Mais, et heureusement, il n’y a pas que ce garçon dans l’album de la dame qui avait conquis son public avec Nobeel en 2008. Il y a un Joli garçon, 100% «chon», bon et plein de tendresse… beau, oui, mais dont le cœur est encore plus beau que la beauté physique. Ainsi est-il décrit dans le texte et il sera chanté sur 3 minutes au troisième titre du troisième album de 12 titres. Ce  Joli garçon deviendra probablement un Monsieur bonheur (titre 9) près d’une Madame bonheur (titre 10). Madame bonheur ? Khalé féroce (titre 11) oui !  Adiouza n’a pas manqué de s’offrir un egotrip dans la 12e chanson de son nouvel album. Un egotrip, une férocité d’un autre type, pour un autre contexte, et pour clasher les kpakpato (entendez commères) en Nouchi. Un douzième titre qu’on pourrait jumeler au onzième, les neuvième et dixième se couplant naturellement et qui annulent l’horreur d’un Mariage forcé (titre 5), un troisième qui dit le contraire d’un premier et qui inclue un deuxième dans la thématique générale de la relation amoureuse, un septième dans la même thématique du départ qu’un quatrième…

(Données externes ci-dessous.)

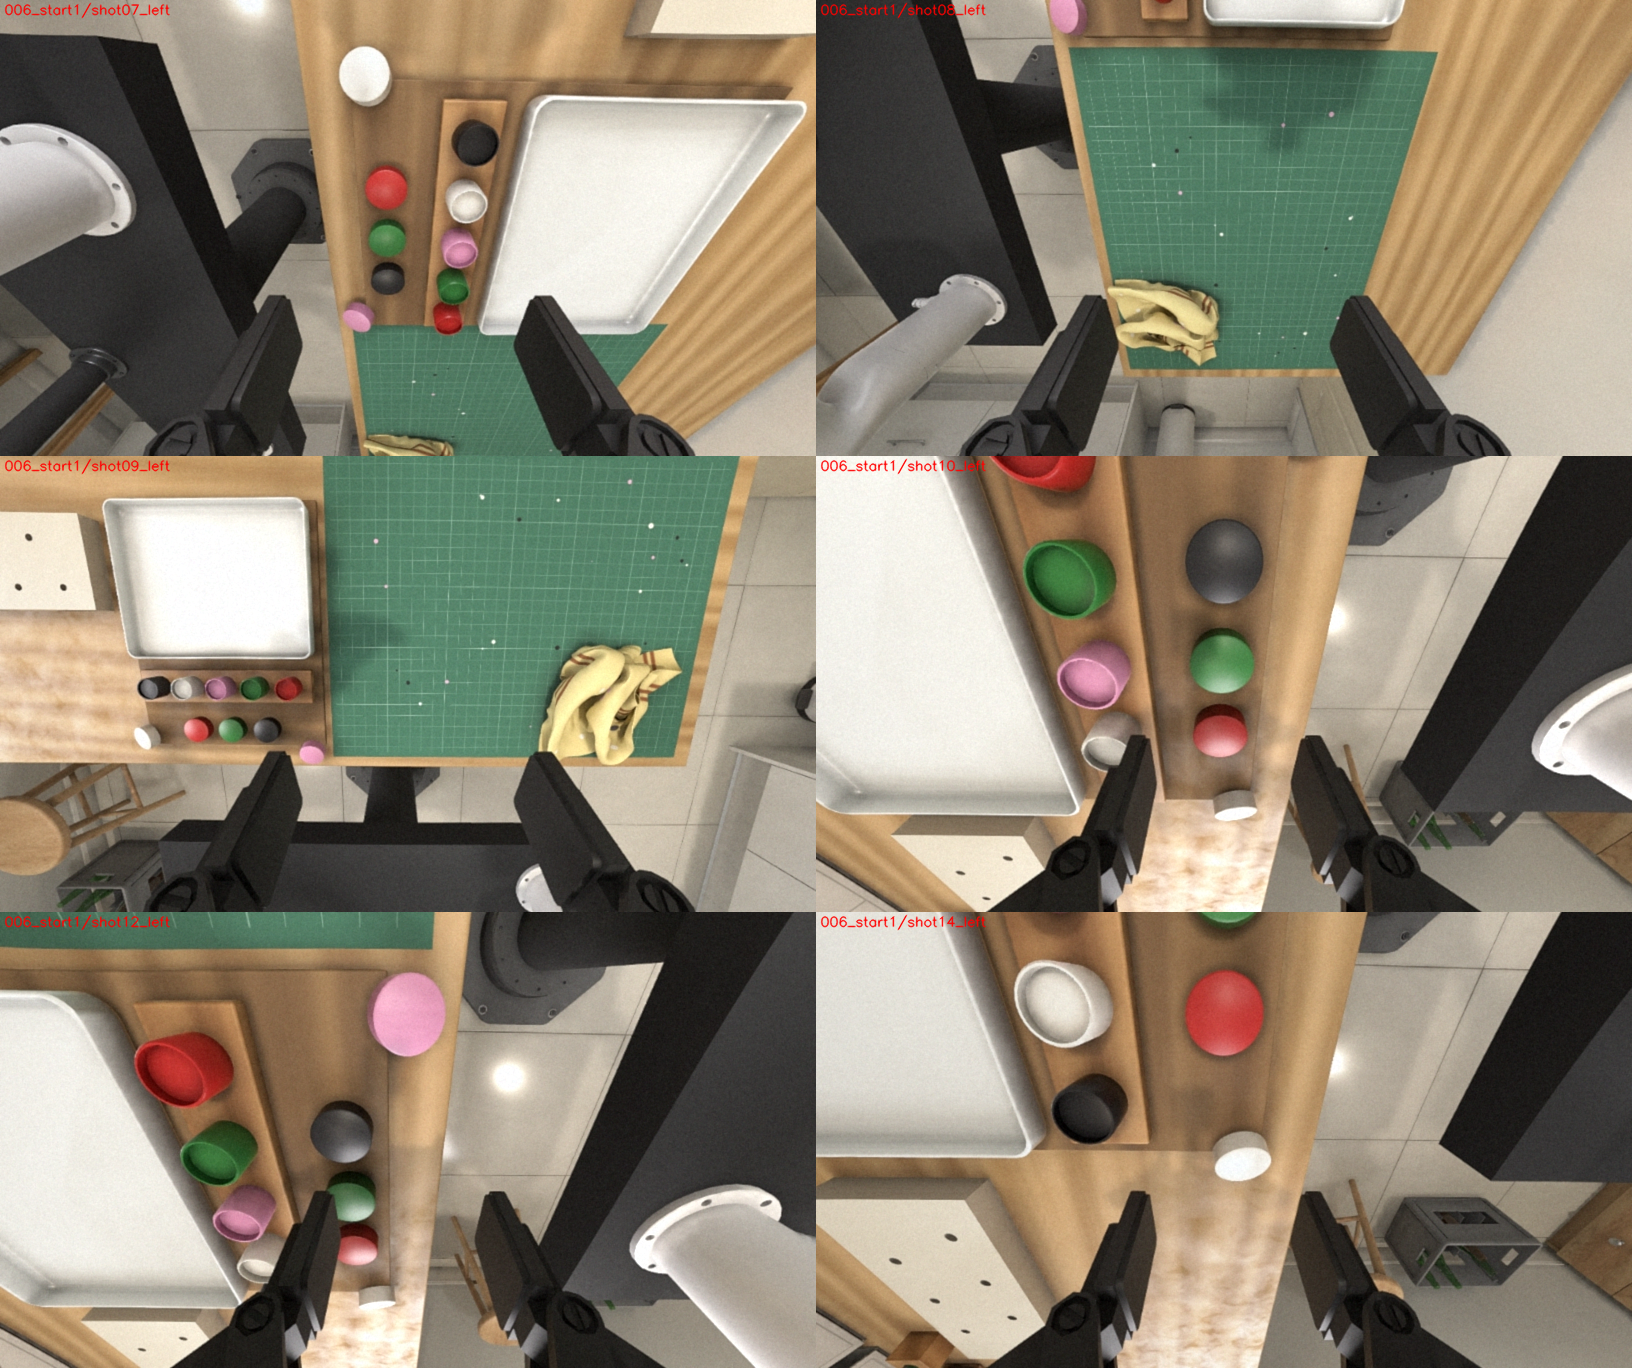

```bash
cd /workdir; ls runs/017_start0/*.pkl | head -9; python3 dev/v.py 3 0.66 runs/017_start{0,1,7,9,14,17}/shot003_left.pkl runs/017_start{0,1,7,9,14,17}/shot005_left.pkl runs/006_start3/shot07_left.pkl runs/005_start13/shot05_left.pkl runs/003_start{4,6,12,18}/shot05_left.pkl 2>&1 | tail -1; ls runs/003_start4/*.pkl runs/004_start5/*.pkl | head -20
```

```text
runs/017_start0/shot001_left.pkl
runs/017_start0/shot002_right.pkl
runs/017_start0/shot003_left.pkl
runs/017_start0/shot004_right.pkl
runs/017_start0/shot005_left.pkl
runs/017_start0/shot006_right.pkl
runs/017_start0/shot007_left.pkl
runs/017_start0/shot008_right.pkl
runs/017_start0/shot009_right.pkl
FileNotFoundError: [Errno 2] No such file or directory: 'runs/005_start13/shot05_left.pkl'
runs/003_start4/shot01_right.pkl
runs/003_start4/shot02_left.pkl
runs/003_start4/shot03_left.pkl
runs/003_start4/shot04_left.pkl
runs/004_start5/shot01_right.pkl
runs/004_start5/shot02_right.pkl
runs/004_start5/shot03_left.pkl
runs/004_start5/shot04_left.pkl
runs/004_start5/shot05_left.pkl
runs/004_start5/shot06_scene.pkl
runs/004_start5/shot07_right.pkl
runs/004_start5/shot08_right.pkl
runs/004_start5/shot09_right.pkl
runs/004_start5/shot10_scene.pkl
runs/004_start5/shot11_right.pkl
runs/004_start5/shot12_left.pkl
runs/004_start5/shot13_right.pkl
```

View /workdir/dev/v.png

L’album de la fille de Père Ouza semble ainsi architecturé selon une logique d’équilibrage. Equilibre d’un album d’une part, une parole qui veut jouer sa part dans l’équilibre de la société, d’autre part. Et voilà le huitième titre, qui avait l’air d’un cheveu dans la soupe des autres histoires des autres chansons racontées en miroir, et qui vient rappeler que la parole de l’artiste peut jouer un rôle d’équilibre dans une société secouée. Dialogue social, est le huitième titre. Ça dit ce que ça dit… Et l’album en lui-même, vu les thèmes qui y sont traités, s’apprécie comme une «réponse artistique et culturelle» aux maux de la société. L’expression est de Abdoulaye Sène, un conseiller de la chanteuse. Qui lui attribue en outre le statut d’ «outil de transformation sociale». Qu’il faut, toujours selon M. Sène, écouter avec le cœur et pas avec les oreilles seulement.

Afro-mbalax ! Afro-mbalax ?
Pour ce qui est du style musical, «on est resté dans l’afro-mbalax et le mbalax en quelque sorte». C’est l’artiste elle-même qui s’exprimait ainsi sur ce qu’elle a proposé, précisant que pour ce qui est de ce style musical, elle fait partie des pionniers au Sénégal. C’était en 2015, «on était incompris», peu osaient, «et j’attendais ce moment du troisième album pour le dire». Chose dite, «nouveauté» adoptée par la jeune génération. Seulement, l’ajout d’un tama, d’un sabar à un style musical déjà existant n’est pas en soi une création ! L’idée est de Michael Soumah, lui aussi, venu assister à la séance de lancement de Plan B. Et qui a souligné le fait que les artistes sénégalais ne créent pas. A l’en croire, «le mbalax est resté une affaire sénégalo-sénégalaise» qui «ne sort pas de nos frontières». M. Soumah en appelle ainsi à la recherche et à la créativité des artistes du pays. Cette vague dont Adiouza se réclame a pour sa part trouvé son monde ! Et du monde a acheté son album qui a été vendu sur place. Vendu à 5000 F Cfa, 10 000, 25 000, 50 000, 75 000, 100 000 et 1 000 000 de francs Cfa. Un certain Matar Diop (de Soubatel) a décaissé la somme dernièrement citée pour s’offrir l’album qui devait être sur le marché depuis 2020 et dont la sortie avait été retardée par le Covid-19.